Millions of people tune in across the world every Christmas Eve, by no means all of them expatriate Britons.

The broadcasts continued even during World War One, though conditions were spartan.

All the chapel's ancient glass had been removed from the windows, in case of bombing, and there was no heat in the vast building.


[ image: Rodney Williams, the soloist in 1954]
Rodney Williams, the soloist in 1954
For security reasons, the BBC could not even name King's as the place where the service was being held - though few listeners would have been in any doubt.

By tradition, the service begins with a lone choirboy singing the first verse of the carol "Once in royal David's city" unaccompanied.

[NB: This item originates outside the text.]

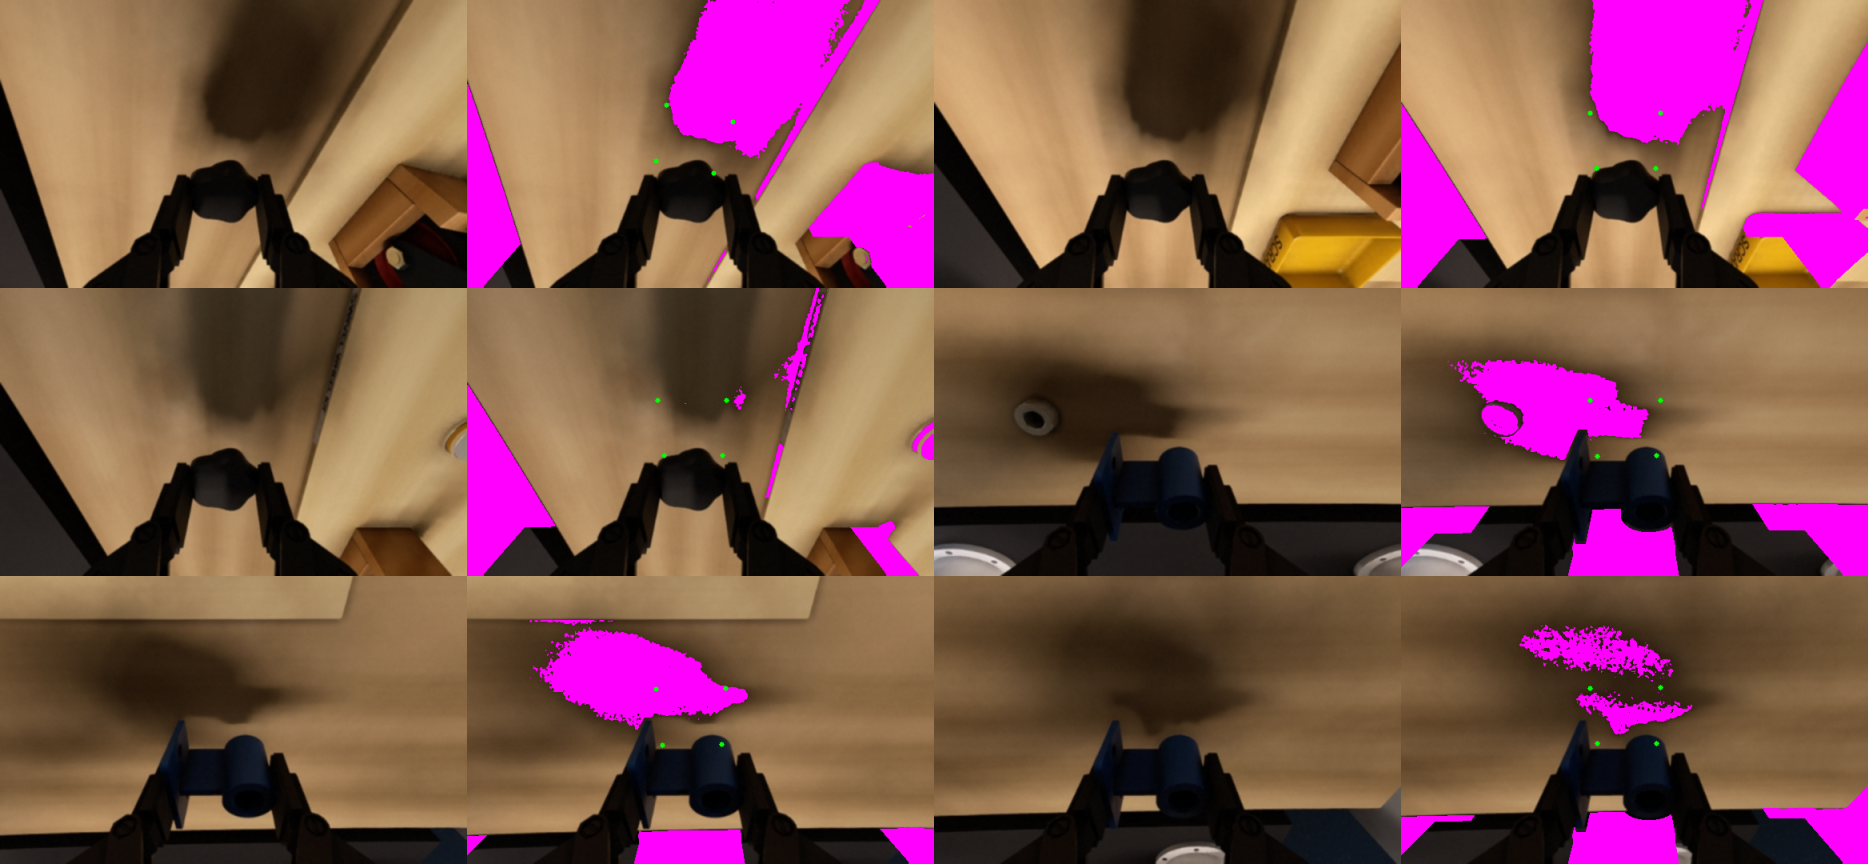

Rodney Williams sang the solo in 1954, and still remembers the experience vividly.

The organist hummed him the first three notes, and then signalled him to start.

"When it was all over, I was able to relax and enjoy the rest of Christmas", he says.

Kept in suspense

Today, none of the choirboys knows until moments before the service begins which of them will be chosen to sing the solo.

The director of music at King's, Stephen Cleobury, says he has found that this is the best way to calm the boys' nerves.

Eric Milner-White always argued that the point of the service was not the carols, but the lessons.

"The main theme is the development of the loving purposes of God," he said, seen "through the windows and words of the Bible".


[ image: The carol service is meant for everyone]
The carol service is meant for everyone
But for many people the music speaks more directly than any words, and the carols can appeal to listeners of all faiths, and of none.

The present dean of King's, the Reverend George Pattison, says the carol service was originally intended as a peace offering by the college to the city of Cambridge.

The words of the bidding prayer, said by the dean after the opening carol, include an invitation to remember "all those who rejoice with us, but on another shore, and in a greater light".

George Pattison hopes the carol service will speak in the same way today to a world still ravaged by war.